Is this where my walk in my Journey I call my life going? Am I just being Human and doing it alone because that's my sin nature or Am I being lead away from the Church because Jesus has other plans for me. I know know and My mind is frazzled and confused and torn. I've been praying, I've been seeking him through worship. I'm singing like crazy and it's driving me a little out of sorts. I guess I want answers right now so I can know what to do. Where am I going? Am I just being a tool and should go back to Church and it's like my Life is in wait mode and I don't like it. Should I go or should I stay?

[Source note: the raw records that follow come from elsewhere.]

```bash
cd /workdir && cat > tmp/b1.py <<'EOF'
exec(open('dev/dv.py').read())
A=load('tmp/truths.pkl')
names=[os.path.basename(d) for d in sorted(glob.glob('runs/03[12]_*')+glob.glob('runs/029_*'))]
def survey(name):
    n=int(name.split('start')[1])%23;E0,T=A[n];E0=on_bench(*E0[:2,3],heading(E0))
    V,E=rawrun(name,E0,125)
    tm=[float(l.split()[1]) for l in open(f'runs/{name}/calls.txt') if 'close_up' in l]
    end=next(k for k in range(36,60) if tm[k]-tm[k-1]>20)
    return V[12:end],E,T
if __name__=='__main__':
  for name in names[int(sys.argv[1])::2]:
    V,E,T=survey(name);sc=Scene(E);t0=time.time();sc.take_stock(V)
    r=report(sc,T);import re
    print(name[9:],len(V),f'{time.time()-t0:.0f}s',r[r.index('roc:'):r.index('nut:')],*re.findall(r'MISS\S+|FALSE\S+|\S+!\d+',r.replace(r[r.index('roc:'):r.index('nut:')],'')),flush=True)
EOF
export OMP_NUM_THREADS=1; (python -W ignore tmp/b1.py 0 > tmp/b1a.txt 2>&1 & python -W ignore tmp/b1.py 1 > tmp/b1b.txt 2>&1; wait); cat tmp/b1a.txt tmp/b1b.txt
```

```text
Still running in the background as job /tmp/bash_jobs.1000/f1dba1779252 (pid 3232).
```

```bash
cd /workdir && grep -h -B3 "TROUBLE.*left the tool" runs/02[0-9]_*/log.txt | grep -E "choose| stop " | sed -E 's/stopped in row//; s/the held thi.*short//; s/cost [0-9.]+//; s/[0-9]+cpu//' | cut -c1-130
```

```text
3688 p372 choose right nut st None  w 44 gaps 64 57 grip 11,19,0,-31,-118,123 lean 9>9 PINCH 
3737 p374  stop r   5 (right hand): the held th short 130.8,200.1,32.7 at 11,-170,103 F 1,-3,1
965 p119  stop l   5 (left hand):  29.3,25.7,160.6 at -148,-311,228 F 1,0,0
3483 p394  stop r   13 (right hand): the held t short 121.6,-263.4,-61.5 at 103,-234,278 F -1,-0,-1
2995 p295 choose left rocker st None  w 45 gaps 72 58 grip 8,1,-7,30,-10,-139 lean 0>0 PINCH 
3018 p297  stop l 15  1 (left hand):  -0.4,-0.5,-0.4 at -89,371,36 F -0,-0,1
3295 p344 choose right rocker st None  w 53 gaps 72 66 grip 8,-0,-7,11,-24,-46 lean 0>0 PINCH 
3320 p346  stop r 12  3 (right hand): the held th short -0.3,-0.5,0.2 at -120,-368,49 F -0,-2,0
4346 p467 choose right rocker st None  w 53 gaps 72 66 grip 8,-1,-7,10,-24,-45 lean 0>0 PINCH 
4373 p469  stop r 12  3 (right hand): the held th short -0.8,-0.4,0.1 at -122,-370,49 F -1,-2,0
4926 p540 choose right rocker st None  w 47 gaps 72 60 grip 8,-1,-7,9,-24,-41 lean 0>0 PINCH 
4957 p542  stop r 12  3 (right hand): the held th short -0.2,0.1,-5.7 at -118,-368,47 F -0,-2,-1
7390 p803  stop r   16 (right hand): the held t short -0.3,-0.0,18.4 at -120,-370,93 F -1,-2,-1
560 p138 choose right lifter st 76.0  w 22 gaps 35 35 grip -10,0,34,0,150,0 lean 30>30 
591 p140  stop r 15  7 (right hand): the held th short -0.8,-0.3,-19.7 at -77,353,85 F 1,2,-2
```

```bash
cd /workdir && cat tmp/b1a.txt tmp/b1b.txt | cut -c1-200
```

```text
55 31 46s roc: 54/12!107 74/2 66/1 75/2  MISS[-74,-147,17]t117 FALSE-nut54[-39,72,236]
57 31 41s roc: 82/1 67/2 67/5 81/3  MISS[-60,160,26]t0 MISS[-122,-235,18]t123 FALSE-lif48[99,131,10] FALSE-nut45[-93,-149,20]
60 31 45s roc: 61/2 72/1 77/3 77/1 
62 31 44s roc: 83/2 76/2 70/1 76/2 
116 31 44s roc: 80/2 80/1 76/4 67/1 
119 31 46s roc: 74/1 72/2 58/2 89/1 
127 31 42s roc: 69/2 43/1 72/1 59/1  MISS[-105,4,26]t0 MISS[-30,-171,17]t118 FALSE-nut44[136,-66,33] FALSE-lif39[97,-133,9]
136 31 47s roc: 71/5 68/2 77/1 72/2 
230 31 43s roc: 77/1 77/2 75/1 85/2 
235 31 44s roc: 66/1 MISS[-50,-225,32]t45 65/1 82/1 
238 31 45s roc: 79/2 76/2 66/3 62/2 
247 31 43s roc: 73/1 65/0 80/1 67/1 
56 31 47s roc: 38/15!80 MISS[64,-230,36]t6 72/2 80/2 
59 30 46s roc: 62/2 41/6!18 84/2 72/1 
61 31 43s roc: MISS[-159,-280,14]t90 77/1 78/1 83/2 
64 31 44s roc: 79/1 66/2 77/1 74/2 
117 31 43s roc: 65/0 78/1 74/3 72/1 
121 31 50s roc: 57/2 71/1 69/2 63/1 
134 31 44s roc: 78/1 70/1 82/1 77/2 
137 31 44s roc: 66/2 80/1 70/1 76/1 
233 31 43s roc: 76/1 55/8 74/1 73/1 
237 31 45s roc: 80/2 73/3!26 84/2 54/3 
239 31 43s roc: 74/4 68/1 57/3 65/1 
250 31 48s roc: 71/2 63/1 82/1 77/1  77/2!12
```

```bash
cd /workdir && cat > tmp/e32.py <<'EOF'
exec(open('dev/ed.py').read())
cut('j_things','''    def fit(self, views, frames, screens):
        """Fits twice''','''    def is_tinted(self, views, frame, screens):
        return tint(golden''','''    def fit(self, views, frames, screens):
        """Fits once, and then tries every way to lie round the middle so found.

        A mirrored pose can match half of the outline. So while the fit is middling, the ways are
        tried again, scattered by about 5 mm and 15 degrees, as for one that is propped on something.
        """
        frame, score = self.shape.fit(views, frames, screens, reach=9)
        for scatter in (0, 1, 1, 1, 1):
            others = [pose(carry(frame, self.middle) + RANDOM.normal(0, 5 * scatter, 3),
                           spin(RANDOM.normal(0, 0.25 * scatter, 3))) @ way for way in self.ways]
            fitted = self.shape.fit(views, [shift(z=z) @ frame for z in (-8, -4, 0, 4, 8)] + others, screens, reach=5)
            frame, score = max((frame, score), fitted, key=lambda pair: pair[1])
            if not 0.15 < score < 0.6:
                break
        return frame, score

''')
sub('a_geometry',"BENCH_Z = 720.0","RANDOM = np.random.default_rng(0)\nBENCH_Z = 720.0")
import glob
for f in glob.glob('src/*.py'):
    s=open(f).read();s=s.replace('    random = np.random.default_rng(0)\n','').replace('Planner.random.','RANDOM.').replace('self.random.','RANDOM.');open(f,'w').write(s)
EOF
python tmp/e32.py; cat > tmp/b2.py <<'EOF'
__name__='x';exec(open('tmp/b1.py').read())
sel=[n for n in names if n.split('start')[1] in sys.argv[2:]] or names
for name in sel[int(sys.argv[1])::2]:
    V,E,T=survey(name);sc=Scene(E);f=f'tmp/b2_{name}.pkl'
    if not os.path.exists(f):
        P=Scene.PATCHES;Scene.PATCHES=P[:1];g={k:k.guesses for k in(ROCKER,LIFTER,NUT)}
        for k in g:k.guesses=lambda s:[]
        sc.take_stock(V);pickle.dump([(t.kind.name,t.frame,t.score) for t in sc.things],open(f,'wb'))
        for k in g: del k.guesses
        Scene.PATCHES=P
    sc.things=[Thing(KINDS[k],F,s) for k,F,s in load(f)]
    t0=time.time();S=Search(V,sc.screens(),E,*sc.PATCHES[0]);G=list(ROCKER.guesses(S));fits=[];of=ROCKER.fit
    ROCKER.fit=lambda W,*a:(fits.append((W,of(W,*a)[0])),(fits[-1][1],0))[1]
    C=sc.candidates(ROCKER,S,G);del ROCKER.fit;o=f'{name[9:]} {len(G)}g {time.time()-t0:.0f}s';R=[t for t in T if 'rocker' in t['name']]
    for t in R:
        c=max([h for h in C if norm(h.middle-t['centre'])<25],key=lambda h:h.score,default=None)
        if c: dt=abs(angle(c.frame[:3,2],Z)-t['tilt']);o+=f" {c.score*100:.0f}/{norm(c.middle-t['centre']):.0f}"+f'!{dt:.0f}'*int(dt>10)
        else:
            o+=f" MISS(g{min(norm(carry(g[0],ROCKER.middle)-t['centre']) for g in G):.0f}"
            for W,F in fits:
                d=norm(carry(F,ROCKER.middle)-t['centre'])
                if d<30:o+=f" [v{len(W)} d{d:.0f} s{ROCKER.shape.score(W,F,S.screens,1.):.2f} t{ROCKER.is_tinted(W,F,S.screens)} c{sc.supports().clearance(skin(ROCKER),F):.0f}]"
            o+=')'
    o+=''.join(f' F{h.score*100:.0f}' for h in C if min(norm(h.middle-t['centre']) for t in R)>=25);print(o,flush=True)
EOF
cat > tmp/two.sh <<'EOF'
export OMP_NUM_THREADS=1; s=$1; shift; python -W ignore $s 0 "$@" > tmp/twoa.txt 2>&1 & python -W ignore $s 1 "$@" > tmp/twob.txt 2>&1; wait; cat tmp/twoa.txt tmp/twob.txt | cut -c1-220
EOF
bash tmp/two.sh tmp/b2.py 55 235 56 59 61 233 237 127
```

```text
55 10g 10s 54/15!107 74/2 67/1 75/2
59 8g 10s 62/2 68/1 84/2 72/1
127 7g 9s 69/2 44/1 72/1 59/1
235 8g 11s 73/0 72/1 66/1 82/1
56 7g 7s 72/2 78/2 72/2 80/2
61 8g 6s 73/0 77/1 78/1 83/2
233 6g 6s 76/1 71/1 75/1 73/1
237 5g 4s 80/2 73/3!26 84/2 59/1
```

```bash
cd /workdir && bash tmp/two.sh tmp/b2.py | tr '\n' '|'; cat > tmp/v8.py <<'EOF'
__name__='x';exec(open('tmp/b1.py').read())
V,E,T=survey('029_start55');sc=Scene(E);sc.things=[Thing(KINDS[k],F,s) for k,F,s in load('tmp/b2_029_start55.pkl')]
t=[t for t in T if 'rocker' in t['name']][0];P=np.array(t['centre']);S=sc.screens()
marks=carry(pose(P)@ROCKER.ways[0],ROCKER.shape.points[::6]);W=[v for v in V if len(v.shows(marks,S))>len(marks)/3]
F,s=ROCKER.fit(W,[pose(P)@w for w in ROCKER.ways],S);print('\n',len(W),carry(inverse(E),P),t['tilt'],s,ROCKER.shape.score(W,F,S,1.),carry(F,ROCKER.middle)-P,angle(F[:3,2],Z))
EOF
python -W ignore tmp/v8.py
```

So many questions and zero answers!

My heart is hurting, my soul is crying out and I just want some peace. My mind is all over the place. I kept checking my email every 5 seconds yesterday just hoping but my Pastor is in Southern California on some Pastor Conference/retreat/business and I feel all alone. I also had my yearly Doctor appointments. I guess they changed the guidelines for Diabetes Control which makes my numbers why out of control. I'm being sent to a team of Diabetic Specialists to rein in my control and go back on Insulin. I didn't fight it this time around. I'll take those stupid needles and I'll go to their stupid classes and support groups. I don't want to lose my Kidney's, or eye sight and my Doctor thinks my Chronic Pain is due to my Diabetes and someday the medication I'm taking will not help with that. I don't want that to happen so I'm listening now.

So Here I am on Tuesday January 8th with my heart broken, lonely, feel misunderstood, feeling out of control, and wondering if life will be different this year. I sent in my application for a Volunteer Position to help give awareness for Human Trafficking. My mind is a little nutty and hopefully once I get some time to sit with my Pastor to hash out that needs to be hashed out and I don't run in the opposite direction, life should hopefully settle out again....I pray for peace and I may just get it in the form of a CD today. Chris Tomlin's BurningLight CD is out today and I'm going to go get it later. I'm also going to his Concert in April. I have lots of good things coming down the road. I just hope I get there. Take care, Peace!